| Pressemeldung | Nr. 174

Rabbiner, Bischöfe und Politiker diskutieren in Berlin

„Ist Europa alt, müde und kraftlos geworden?“

Für Millionen Menschen außerhalb Europas ist der Kontinent ein Sehnsuchtsort. Für viele Europäer aber scheint Europa keine Hoffnung mehr zu geben. Ist Europa alt, müde und kraftlos geworden, wie Papst Franziskus meinte? Sind Populismus und Antisemitismus, der Abbruch religiöser Überlieferungen und der Mangel an Visionen Zeichen von Altersschwäche?
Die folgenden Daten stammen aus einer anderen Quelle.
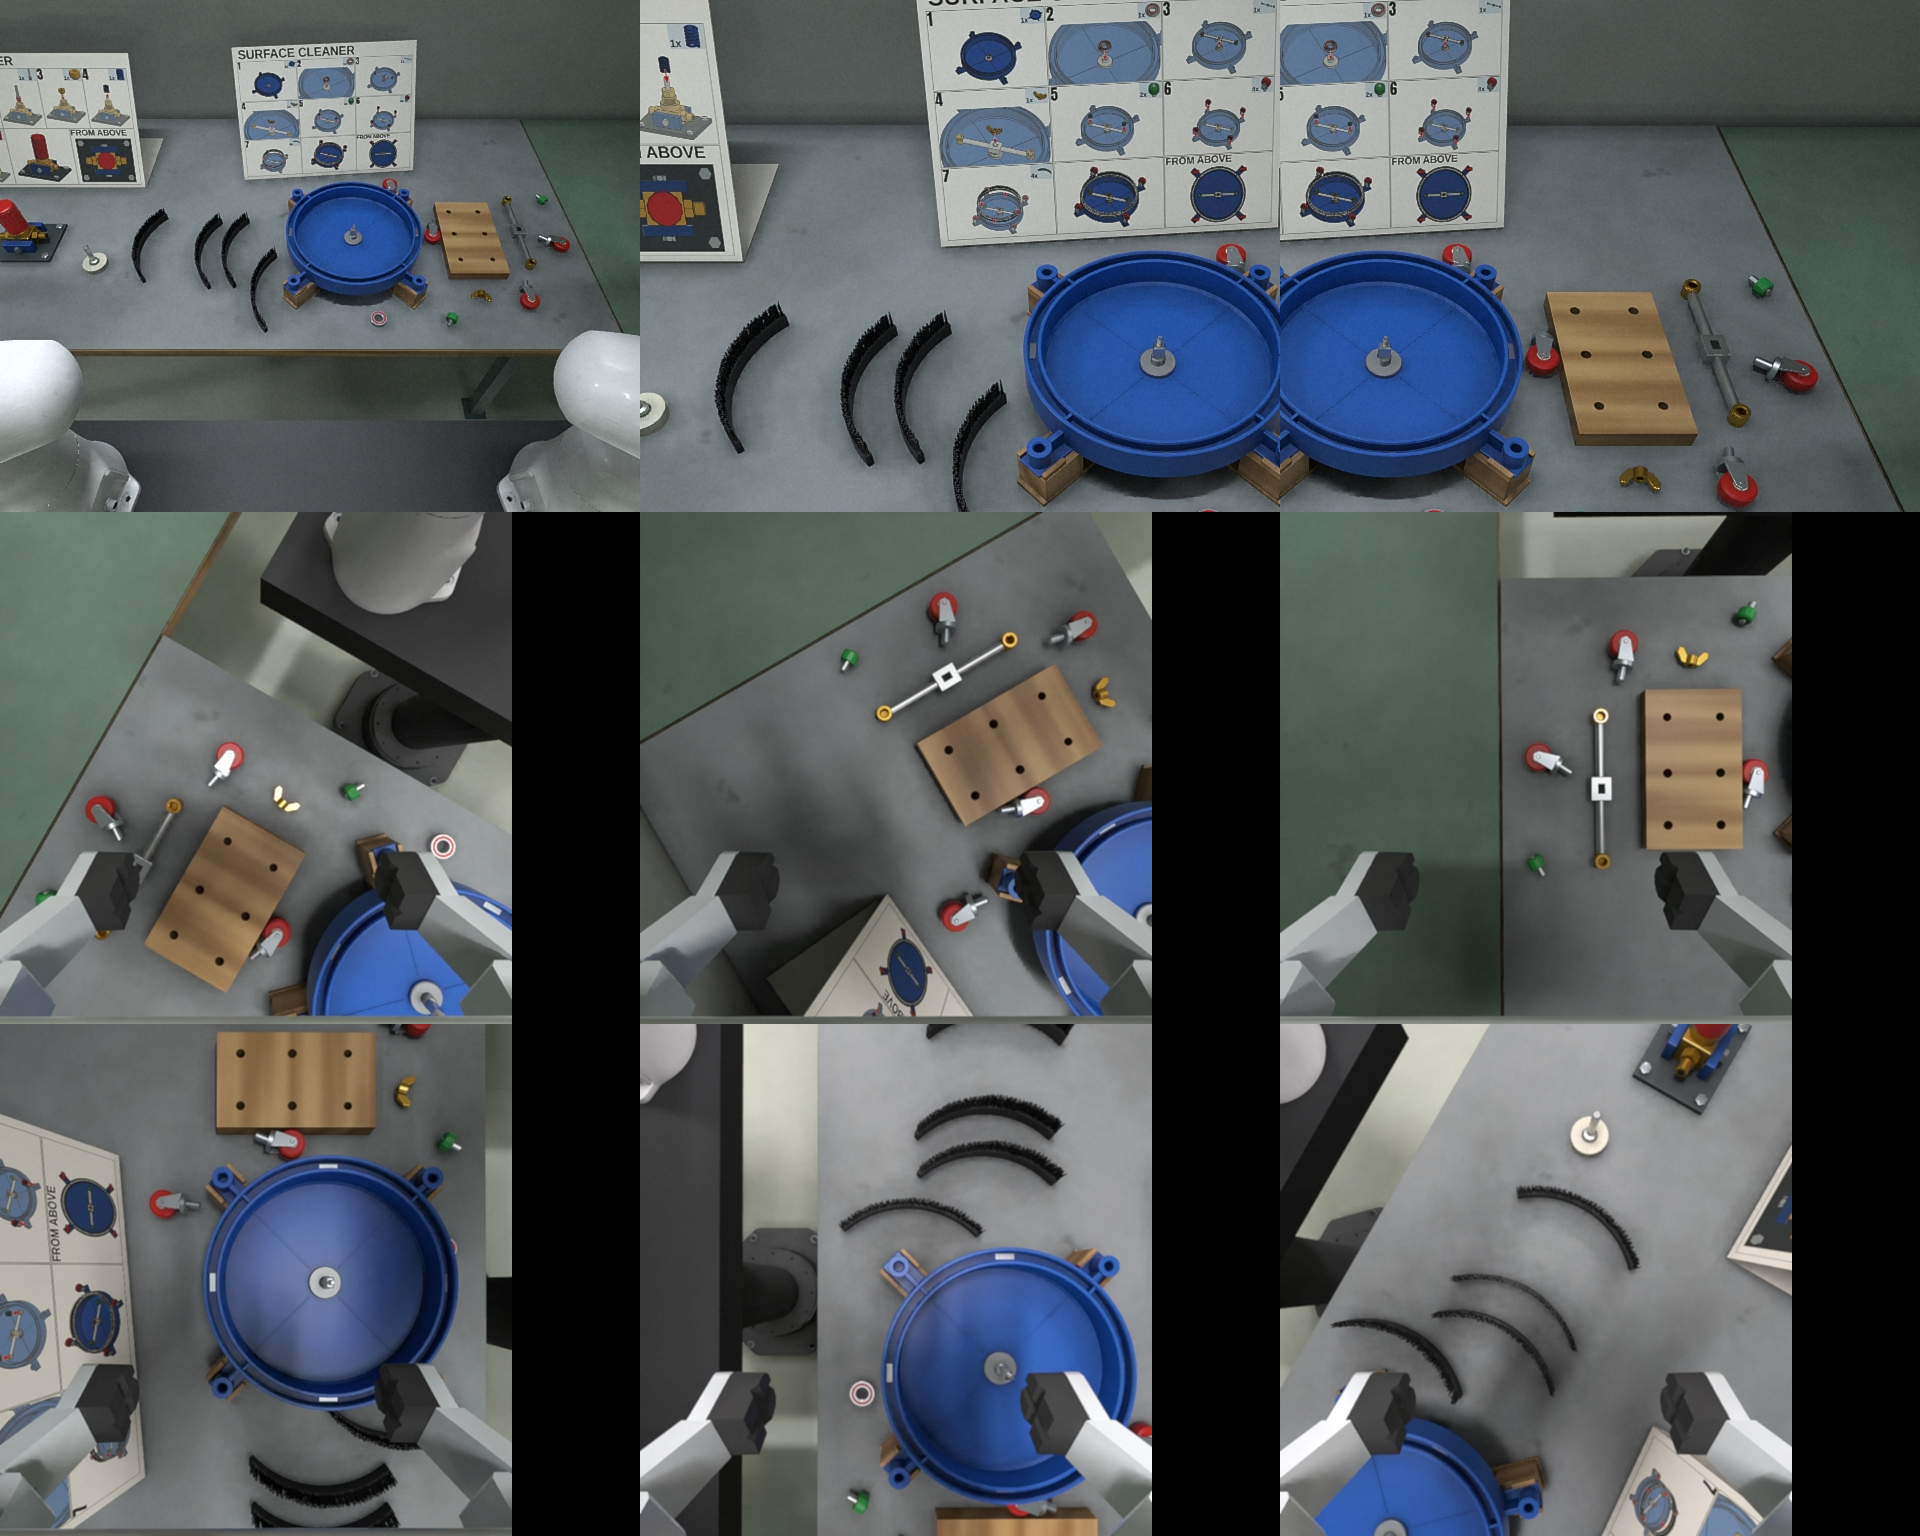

Nicht wenige vermissen auch kraftvolle christliche und jüdische Stimmen zu Europa. Was bedeutet Europa für Juden und Katholiken? Was wollen sie für die Zukunft Europas tun?

Diesen Fragen geht eine öffentliche Podiumsdiskussion nach, die am 3. November 2019 um 19.30 Uhr in der Katholischen Akademie Berlin (Hannoversche Straße 5) stattfindet und von der Deutschen Bischofskonferenz und der Orthodoxen Rabbinerkonferenz Deutschland organisiert wird. Auf dem Podium diskutieren unter der Moderation von Ulrike Bieritz vom Rundfunk Berlin Brandenburg (rbb):

  • Kardinal Reinhard Marx, Vorsitzender der Deutschen Bischofskonferenz;
  • Dr. Josef Schuster, Präsident des Zentralrats der Juden in Deutschland;
  • Ministerpräsident Armin Laschet, Ministerpräsident des Landes Nordrhein-Westfalen;
  • Katharina von Schnurbein, Antisemitismusbeauftragte der Europäischen Kommission;
  • Rabbiner Julian-Chaim Soussan, Beiratsmitglied der Orthodoxen Rabbinerkonferenz Deutschland.